I decided to take the day off of work so I could ship all of my garbage to the United States of America. I’m ready to say that moving to another country is the most terrible thing a person can choose to do with their life. If anyone is currently considering this, please give me a call so I can encourage you to instead open a daycare center for cats because that would be less annoying than shipping everything you own to the other side of the planet.

I knew it was going to be bad because I did this just one year ago. And when I say “I,” I mean “Daniel.” And when I say “did this,” I mean “shipped 14 things of partially-used tin foil, Harry Potter IV in Spanish, seven blankets, and 30 pounds of long-sleeved shirts. To the tropics.”

Daniel bore the brunt of the shipping duties last year because I was trying to finish up my last job until basically the day we left. As if engaging in some form of retribution, Daniel abandoned the Land of Coconuts a few weeks before my departure date. He shipped a few boxes of his clothes and things but left the rest of it in the apartment to haunt me.

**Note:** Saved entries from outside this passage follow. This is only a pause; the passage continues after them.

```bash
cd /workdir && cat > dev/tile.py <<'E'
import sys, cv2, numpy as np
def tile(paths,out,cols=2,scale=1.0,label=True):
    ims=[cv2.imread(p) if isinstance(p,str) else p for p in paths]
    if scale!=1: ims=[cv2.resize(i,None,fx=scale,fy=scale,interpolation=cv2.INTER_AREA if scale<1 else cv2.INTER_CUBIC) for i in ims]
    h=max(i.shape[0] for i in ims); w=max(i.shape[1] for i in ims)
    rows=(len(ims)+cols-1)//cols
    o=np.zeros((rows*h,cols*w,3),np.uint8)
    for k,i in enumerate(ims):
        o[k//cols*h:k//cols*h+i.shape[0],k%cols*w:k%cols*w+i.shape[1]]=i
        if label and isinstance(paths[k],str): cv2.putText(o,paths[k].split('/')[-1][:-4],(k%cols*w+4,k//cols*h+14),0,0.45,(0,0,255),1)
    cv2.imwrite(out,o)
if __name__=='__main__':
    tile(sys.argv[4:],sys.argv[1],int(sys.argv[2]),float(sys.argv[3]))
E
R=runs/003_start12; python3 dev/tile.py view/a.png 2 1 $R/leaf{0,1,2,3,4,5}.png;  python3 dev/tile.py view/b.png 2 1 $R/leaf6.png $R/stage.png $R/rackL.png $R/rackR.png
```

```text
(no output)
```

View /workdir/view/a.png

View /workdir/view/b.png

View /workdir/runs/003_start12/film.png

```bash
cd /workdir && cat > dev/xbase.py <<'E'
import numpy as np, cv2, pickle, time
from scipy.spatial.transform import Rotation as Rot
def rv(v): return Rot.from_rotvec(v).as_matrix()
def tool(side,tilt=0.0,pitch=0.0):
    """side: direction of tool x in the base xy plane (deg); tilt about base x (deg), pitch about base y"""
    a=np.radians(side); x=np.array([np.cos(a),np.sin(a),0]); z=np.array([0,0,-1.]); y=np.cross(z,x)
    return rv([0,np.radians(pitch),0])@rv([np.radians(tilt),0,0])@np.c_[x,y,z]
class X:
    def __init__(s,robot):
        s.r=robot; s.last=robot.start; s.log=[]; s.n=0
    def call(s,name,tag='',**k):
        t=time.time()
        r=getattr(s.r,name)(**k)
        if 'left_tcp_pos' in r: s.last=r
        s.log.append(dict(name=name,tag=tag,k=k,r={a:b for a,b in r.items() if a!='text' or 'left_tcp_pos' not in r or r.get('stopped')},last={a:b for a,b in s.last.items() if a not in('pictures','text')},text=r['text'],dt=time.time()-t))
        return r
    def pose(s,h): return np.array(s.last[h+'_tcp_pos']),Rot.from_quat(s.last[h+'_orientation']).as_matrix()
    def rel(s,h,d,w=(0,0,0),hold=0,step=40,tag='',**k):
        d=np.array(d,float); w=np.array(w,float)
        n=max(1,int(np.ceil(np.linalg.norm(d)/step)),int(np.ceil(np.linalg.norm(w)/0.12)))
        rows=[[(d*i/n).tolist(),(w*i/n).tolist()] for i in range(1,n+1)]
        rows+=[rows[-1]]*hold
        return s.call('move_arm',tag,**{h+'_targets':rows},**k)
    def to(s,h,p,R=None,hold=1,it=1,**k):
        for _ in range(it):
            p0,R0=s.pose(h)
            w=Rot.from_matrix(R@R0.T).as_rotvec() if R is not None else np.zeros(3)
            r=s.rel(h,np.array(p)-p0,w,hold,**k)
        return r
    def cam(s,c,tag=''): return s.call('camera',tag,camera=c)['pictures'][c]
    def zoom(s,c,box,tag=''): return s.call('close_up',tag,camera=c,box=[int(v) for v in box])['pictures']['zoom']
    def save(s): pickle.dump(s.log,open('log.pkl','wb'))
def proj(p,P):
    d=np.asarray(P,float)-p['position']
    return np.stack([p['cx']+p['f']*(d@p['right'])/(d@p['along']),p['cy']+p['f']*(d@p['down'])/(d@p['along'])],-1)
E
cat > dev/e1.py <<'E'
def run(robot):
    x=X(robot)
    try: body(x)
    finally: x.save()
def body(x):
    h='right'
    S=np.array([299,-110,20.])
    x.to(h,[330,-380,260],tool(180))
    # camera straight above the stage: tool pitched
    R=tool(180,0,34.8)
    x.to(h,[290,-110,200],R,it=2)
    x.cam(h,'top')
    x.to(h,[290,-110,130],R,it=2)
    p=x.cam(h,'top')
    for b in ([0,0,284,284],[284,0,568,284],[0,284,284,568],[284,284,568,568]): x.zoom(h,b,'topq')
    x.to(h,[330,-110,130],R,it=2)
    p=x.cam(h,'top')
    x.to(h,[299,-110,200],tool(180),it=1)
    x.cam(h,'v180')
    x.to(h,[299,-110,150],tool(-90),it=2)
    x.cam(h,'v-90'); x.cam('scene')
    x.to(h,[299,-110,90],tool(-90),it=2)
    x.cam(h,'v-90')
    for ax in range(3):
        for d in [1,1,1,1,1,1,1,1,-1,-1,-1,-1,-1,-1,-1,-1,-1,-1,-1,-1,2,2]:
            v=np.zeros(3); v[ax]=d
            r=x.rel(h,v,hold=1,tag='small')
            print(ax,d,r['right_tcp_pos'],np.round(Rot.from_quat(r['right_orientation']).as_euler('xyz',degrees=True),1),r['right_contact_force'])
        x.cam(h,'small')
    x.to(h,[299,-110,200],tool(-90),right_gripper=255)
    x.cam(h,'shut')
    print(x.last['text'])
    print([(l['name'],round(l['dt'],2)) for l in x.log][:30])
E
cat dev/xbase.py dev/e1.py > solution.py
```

I decided to get it all done in one day. I don’t do well when these kinds of tasks are spread out over the course of several days or weeks because it starts to feel like it’s taking over my life. If I built houses for a living, I would start digging the foundation and then you would find my sleep-deprived self 147 hours later running through the desert in my grandma’s underwear screaming “YOU are the weakest link! YOU are!”

I got up this morning and immediately started going at it. Within four hours I had packed most of it up. My apartment looked like a war zone, with packing peanuts, tape, pieces of card-board, and a surprising amount of sand EVERYWHERE. But I was pleased with my efforts.

I loaded the spacious Stormtrooper to maximum capacity. Among the packages was one incredibly large box that I had created out of several boxes in the apartment and had packed with a few bulky items. This thing was heavier than me in March of this year (trust me. Heavy.). It took me ten minutes to get it from my apartment into the car because I had to stop and take a break every few seconds.

When I dragged it into the post office, the post office lady broke the news.

Post Office Lady: Mmmm. That package is too big.

She said this as though she was telling me something mostly innocuous but slightly embarrassing, like my zipper was down.


She came around the counter and measured it, and sure enough, it was too big to ship.

I wanted to drop to my back and throw a temper tantrum but last weekend my friend Mark told me that whenever you have an interaction with another person you can either make them feel better or worse about life. I’m trying to only make the former happen this week so instead I just smiled and complimented her hair, as the vein in my forehead bulged.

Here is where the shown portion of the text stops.